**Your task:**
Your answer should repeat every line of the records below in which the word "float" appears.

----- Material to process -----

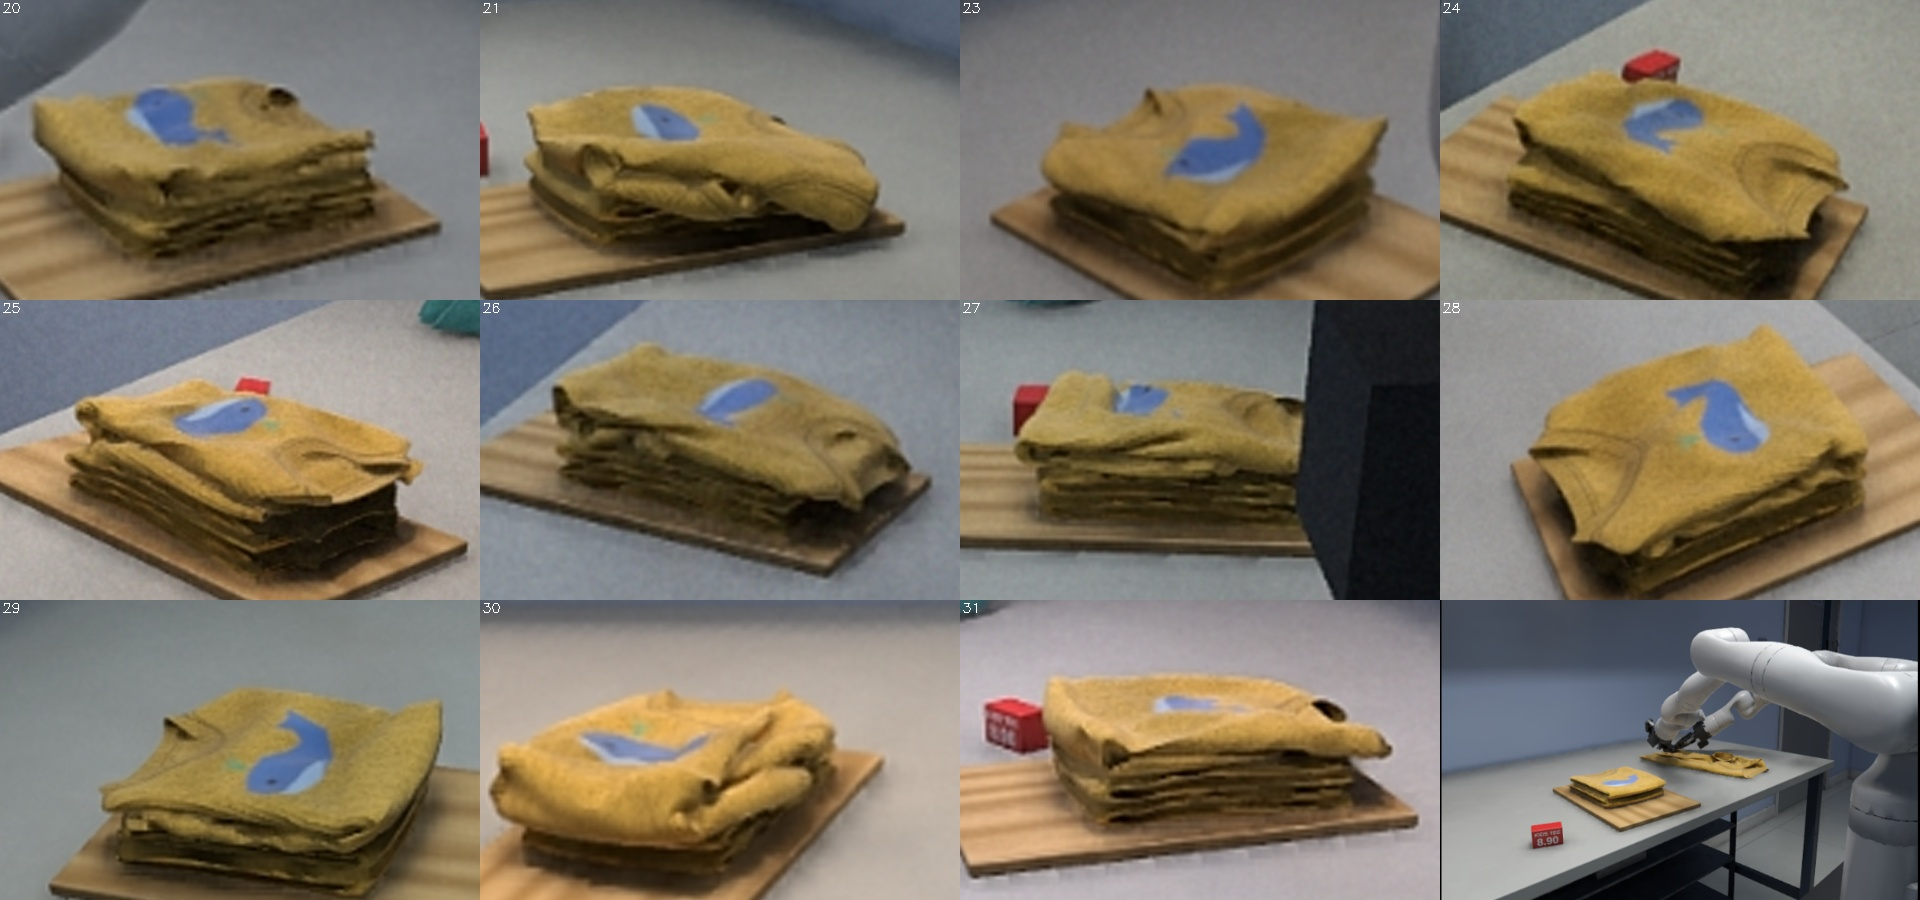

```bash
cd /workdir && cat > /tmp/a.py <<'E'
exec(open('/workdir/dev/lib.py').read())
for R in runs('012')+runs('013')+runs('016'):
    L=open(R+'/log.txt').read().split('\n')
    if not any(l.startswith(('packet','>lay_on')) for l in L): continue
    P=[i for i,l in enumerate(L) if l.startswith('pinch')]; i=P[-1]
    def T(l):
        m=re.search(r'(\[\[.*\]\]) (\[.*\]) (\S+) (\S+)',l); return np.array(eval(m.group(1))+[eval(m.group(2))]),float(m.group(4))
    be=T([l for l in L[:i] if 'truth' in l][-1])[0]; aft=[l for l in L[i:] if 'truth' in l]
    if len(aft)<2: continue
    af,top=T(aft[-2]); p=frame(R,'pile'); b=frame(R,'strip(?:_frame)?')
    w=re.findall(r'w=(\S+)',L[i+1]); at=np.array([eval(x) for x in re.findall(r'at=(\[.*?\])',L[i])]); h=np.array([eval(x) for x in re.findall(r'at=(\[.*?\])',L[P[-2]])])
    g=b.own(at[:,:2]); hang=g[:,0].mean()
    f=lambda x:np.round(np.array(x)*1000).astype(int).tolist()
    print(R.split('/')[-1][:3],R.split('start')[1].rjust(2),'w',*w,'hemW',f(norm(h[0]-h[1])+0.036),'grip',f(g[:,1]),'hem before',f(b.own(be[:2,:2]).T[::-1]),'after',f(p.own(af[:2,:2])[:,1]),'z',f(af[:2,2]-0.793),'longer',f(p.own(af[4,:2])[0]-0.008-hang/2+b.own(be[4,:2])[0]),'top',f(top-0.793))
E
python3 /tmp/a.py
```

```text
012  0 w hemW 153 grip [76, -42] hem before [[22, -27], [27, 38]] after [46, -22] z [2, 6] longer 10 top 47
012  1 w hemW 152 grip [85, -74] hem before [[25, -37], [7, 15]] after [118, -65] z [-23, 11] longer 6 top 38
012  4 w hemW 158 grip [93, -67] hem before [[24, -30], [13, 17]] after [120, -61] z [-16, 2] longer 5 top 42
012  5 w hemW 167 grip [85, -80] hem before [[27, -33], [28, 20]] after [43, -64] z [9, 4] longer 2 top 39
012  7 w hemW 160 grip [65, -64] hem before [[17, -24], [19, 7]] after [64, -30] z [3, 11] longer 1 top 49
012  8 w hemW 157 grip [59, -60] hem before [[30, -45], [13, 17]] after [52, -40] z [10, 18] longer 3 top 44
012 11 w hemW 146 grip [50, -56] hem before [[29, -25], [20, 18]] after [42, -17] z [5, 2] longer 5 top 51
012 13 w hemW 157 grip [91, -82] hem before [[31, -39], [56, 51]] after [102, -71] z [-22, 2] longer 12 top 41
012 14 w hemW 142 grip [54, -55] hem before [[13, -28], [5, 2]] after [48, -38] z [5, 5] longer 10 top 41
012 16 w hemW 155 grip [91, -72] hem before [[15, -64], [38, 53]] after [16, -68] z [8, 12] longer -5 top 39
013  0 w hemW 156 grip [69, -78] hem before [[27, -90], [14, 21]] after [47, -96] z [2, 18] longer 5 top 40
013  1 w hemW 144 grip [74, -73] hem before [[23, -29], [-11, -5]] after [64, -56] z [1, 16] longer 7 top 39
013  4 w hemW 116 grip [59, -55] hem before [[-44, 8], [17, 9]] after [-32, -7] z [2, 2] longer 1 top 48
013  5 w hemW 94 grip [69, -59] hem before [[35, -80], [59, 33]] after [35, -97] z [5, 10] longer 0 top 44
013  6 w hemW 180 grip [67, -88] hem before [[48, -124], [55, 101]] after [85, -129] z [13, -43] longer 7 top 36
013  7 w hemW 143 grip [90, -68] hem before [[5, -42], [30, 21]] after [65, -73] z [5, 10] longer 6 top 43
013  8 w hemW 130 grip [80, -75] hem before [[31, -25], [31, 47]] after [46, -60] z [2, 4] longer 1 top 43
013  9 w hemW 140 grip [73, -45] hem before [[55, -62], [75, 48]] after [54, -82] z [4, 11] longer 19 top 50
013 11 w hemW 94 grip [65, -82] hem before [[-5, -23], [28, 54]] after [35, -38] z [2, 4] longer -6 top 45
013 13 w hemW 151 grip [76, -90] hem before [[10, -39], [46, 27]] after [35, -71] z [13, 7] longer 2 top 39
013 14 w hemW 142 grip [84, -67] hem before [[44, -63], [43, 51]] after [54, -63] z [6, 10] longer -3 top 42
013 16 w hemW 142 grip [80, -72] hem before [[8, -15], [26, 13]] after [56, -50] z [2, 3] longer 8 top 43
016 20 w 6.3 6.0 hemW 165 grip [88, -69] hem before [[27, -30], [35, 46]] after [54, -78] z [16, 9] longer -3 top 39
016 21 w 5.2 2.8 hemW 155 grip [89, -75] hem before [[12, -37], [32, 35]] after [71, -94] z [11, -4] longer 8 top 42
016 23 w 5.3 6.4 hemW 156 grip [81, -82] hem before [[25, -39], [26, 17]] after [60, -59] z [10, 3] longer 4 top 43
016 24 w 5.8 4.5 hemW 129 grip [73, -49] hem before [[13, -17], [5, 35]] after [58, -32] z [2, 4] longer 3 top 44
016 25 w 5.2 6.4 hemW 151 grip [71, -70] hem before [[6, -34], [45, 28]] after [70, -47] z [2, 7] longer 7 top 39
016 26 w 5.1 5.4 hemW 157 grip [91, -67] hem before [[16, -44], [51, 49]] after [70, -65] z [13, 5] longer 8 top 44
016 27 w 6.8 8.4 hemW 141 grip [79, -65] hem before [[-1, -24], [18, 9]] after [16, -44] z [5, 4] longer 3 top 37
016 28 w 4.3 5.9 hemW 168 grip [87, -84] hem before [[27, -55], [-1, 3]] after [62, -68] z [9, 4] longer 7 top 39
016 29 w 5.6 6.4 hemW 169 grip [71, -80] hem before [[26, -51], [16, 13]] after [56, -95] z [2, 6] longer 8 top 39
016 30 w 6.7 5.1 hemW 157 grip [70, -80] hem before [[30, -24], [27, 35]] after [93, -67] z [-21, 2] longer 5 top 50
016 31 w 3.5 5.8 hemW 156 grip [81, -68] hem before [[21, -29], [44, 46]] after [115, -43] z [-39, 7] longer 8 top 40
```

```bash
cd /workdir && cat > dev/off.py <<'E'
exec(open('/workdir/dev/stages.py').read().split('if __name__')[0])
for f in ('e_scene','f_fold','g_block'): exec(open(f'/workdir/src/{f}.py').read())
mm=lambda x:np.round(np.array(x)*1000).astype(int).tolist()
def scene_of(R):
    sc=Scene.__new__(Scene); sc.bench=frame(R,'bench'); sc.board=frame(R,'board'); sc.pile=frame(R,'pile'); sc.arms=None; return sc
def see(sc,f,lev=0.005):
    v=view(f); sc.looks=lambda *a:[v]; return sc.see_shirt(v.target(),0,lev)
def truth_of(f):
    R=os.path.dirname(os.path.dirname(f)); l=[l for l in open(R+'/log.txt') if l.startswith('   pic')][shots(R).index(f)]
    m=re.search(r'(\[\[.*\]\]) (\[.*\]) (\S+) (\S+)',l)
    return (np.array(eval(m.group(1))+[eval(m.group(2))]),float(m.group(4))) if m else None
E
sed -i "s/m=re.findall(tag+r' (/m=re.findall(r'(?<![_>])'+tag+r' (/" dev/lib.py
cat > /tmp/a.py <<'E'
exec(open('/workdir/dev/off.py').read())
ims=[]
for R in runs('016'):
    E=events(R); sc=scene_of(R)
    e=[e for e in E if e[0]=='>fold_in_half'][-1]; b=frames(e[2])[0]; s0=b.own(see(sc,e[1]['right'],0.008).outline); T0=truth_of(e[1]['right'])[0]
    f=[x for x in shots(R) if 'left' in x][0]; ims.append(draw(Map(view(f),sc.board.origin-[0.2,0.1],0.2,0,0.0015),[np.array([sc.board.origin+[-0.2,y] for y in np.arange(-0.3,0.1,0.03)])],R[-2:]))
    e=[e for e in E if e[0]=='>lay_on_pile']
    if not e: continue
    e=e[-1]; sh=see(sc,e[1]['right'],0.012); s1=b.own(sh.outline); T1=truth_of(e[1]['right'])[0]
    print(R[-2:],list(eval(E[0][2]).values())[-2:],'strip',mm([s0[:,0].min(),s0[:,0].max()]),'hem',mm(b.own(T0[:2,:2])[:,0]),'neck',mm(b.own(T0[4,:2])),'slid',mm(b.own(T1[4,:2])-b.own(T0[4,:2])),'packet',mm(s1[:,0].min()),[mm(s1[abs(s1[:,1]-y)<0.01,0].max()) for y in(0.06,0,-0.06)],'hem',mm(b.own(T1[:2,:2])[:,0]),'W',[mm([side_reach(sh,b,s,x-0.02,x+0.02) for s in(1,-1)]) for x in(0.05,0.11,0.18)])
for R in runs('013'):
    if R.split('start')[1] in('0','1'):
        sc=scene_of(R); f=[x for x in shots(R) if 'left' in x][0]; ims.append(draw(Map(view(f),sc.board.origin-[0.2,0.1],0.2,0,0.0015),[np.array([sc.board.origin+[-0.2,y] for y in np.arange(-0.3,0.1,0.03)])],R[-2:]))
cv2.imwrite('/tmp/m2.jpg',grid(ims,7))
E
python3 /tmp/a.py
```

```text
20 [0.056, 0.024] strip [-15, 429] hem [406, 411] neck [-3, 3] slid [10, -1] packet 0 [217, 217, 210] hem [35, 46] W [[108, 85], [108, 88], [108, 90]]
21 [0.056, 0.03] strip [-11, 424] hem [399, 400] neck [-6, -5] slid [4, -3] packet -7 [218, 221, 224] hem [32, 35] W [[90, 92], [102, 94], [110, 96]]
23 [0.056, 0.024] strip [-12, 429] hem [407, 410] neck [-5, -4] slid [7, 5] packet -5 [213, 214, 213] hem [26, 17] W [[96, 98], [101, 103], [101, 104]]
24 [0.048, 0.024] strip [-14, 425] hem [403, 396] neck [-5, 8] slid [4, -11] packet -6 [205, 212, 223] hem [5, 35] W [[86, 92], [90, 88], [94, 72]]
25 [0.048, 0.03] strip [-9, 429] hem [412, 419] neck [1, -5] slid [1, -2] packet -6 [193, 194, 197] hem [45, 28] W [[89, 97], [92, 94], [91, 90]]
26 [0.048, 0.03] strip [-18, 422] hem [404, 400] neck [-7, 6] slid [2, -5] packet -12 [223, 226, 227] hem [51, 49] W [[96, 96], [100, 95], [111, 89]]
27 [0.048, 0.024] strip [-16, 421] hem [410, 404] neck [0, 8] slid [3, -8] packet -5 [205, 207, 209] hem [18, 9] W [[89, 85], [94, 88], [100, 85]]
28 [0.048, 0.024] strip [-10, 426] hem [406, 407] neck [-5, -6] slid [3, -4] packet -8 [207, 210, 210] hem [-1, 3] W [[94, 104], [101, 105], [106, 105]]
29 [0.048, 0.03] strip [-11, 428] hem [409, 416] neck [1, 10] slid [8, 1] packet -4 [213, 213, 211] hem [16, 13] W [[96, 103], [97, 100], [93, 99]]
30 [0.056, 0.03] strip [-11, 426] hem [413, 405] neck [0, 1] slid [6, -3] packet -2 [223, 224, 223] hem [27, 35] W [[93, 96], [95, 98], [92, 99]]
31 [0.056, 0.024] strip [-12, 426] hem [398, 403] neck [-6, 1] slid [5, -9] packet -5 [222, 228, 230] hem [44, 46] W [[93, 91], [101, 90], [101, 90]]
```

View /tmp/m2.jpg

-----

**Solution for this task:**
        m=re.search(r'(\[\[.*\]\]) (\[.*\]) (\S+) (\S+)',l); return np.array(eval(m.group(1))+[eval(m.group(2))]),float(m.group(4))
    return (np.array(eval(m.group(1))+[eval(m.group(2))]),float(m.group(4))) if m else None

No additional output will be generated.